Ik reken een nieuwe schoudertas af. De vrouw stopt ‘m zonder vragen in een plastictasje. Dat alleen ergert me al. Vragen of een klant een tasje wil, bespaart per dag waarschijnlijk een heleboel plastic, terwijl het aantal mensen dat protesteert als een verkoopster iets meteen in een tasje duwt uiterst zeldzaam is.
Ik behoor dat die zelfverkozen zeldzaamheid en zeg dus dat ik het tasje niet nodig heb. Een opmerking die me duurder komt te staan dan je voor mogelijk houdt: de vrouw kwakt het tasje in de vuilnisbak. Zo van, als jij het tasje niet wil, dan zal niemand het krijgen. Of onder het motto: elke klant heeft recht op een vers tasje, eenmaal opengevouwen mag het niet worden herbruikt.
Waarom ze het tasje niet bewaart voor de volgende klant maar weggooit, ik weet het niet. Ik weet wel dat ik het een ONGELOFELIJK stomme actie vind. Daarom heb ik, speciaal voor deze verkoopster van de V&D (verder niks tegen de V&D, ik heb er jaren met plezier gewerkt), een toepasselijk ‘Een beter milieu begint bij jezelf’ filmpje opgescharreld:
Verkoopster: “Wilt u een tasje meneer?” Klant: “Een tasje? Nee! NEE!! NEEEEEEEEEEEEEEEEEEEEEEEEEEEEEEEEE!!!”
Mijn geklaag over fietspech heeft geholpen: ik mag een fiets lenen van een vriend van me. Ik heb ‘m gewaarschuwd dat fietsen en ik niet altijd goed samengaan, maar dat risico wilde hij graag nemen. FANTASTISCH, veel dank daarvoor!
Na een testrondje besluit ik het maar meteen groots aan te pakken. Ik fiets de lift in aan de Rechteroever. Die voert naar beneden zodat je onder de Schelde door naar de Linkeroever kunt fietsen. Een ongelofelijk spannende tocht voor een angsthaas als ik, maar ik kan het iedereen aanraden.
Het smaakt zelfs naar meer. Veel meer! En dus hap ik toe als vrienden me uitnodigen om een ritje te maken op een Bierfiets. Voor wie het concept niet kent: een bierfiets is een fiets formaat huifkar, je kunt er met z’n twintigen op fietsen en ondertussen drink je bier. We verzamelen op het Steen en daar aangekomen blijkt het ding Feestfiets te heten en geen bier te bevatten, maar dat mag de pret niet drukken.

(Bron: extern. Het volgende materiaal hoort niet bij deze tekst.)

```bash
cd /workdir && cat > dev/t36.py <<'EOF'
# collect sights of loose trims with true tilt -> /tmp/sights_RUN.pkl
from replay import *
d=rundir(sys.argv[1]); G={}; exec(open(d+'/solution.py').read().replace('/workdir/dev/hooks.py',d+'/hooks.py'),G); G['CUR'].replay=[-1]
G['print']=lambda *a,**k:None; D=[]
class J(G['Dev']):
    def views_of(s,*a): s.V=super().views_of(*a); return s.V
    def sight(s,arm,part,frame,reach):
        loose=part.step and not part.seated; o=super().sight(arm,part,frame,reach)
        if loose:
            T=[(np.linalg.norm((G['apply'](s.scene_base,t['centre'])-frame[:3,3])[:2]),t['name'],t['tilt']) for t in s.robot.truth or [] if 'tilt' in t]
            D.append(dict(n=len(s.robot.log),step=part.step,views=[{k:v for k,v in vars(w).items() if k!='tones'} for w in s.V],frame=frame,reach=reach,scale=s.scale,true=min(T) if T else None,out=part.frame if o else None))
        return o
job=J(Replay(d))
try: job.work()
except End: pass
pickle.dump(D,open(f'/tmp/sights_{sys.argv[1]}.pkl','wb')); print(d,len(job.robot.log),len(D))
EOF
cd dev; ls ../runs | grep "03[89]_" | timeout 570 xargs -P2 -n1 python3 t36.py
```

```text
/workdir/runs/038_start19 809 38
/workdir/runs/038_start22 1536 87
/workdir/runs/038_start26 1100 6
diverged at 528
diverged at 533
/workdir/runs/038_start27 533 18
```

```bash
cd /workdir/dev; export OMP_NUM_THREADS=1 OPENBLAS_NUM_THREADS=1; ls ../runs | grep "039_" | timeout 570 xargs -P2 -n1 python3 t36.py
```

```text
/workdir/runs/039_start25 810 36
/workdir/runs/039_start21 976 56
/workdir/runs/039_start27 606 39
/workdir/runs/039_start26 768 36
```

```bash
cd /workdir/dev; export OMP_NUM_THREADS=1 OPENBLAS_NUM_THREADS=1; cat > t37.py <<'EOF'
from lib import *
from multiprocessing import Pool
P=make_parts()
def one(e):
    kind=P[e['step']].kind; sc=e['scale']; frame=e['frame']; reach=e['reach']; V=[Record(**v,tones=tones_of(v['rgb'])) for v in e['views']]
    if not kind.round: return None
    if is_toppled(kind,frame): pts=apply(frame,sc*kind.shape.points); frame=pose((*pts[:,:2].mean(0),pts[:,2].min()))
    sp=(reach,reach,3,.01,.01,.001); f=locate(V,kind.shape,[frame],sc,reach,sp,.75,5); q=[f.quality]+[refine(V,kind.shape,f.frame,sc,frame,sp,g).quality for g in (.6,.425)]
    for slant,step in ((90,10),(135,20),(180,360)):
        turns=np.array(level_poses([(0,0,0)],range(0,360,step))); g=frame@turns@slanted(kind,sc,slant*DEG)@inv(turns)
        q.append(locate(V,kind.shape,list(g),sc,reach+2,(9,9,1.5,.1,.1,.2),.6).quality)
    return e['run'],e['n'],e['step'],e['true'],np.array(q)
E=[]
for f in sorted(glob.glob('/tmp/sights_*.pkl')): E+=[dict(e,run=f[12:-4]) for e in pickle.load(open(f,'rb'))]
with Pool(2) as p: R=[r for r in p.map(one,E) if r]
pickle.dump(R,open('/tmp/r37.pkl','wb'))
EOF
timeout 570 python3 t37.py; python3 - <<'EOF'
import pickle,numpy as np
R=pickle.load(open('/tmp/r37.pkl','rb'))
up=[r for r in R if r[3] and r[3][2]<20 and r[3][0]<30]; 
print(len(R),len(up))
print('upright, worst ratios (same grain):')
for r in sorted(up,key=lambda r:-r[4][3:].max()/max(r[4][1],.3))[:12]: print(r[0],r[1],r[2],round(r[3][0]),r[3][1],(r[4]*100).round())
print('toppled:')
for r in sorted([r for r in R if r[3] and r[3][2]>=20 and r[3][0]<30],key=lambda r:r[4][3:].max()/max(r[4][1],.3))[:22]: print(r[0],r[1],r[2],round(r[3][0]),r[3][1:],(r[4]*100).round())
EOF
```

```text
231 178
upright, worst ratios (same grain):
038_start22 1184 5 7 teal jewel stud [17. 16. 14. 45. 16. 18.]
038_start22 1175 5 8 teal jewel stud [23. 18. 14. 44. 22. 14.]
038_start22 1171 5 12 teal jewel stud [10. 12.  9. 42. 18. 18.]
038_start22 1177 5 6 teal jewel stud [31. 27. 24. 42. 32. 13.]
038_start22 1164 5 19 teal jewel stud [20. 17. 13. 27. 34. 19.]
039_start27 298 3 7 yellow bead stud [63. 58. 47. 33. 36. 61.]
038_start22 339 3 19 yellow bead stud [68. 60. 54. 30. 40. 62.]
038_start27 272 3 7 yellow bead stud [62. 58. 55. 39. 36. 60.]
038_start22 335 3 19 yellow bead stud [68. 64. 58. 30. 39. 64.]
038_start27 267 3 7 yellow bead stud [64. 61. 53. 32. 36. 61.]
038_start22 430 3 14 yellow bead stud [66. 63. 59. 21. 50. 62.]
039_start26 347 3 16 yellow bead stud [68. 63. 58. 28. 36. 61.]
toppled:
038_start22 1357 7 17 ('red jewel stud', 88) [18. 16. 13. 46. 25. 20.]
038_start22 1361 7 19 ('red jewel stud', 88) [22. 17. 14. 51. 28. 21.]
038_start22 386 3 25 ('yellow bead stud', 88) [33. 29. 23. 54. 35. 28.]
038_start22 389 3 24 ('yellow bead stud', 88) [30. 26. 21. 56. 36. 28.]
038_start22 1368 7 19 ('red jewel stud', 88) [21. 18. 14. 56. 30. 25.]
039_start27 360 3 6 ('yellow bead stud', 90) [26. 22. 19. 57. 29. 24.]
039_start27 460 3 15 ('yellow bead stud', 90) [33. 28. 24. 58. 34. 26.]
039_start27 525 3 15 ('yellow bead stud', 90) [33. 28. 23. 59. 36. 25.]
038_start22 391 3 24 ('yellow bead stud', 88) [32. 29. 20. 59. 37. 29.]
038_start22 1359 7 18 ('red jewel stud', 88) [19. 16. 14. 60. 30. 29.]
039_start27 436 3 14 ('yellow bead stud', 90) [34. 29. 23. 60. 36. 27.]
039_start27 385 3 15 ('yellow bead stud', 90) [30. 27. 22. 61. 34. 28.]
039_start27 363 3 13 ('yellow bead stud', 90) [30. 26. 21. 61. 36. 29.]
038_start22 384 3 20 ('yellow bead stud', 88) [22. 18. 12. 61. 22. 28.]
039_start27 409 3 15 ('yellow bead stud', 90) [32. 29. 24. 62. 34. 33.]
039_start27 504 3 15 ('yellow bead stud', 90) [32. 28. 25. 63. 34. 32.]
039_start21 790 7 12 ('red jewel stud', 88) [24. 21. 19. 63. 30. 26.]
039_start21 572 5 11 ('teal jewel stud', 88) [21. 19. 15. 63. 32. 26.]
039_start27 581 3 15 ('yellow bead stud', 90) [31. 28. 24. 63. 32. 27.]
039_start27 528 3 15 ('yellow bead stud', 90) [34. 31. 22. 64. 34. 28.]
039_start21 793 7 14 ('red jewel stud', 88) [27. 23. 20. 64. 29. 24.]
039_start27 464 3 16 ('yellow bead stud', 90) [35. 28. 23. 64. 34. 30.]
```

Sterker nog, feestfietsen is het nieuwe bierfietsen! We hobbelen over de kasseien, worden toegezwaaid vanaf terrassen en gefotografeerd door toeristen. We draaien Verdi en Vivaldi en wensen elke voorbijganger een Zalige Pasen.
Wat er gebeurt als ik La donna è mobile schreeuwend voorbijraas op mijn leenfiets weet ik niet. Misschien moet ik dat met Pinksteren eens proberen.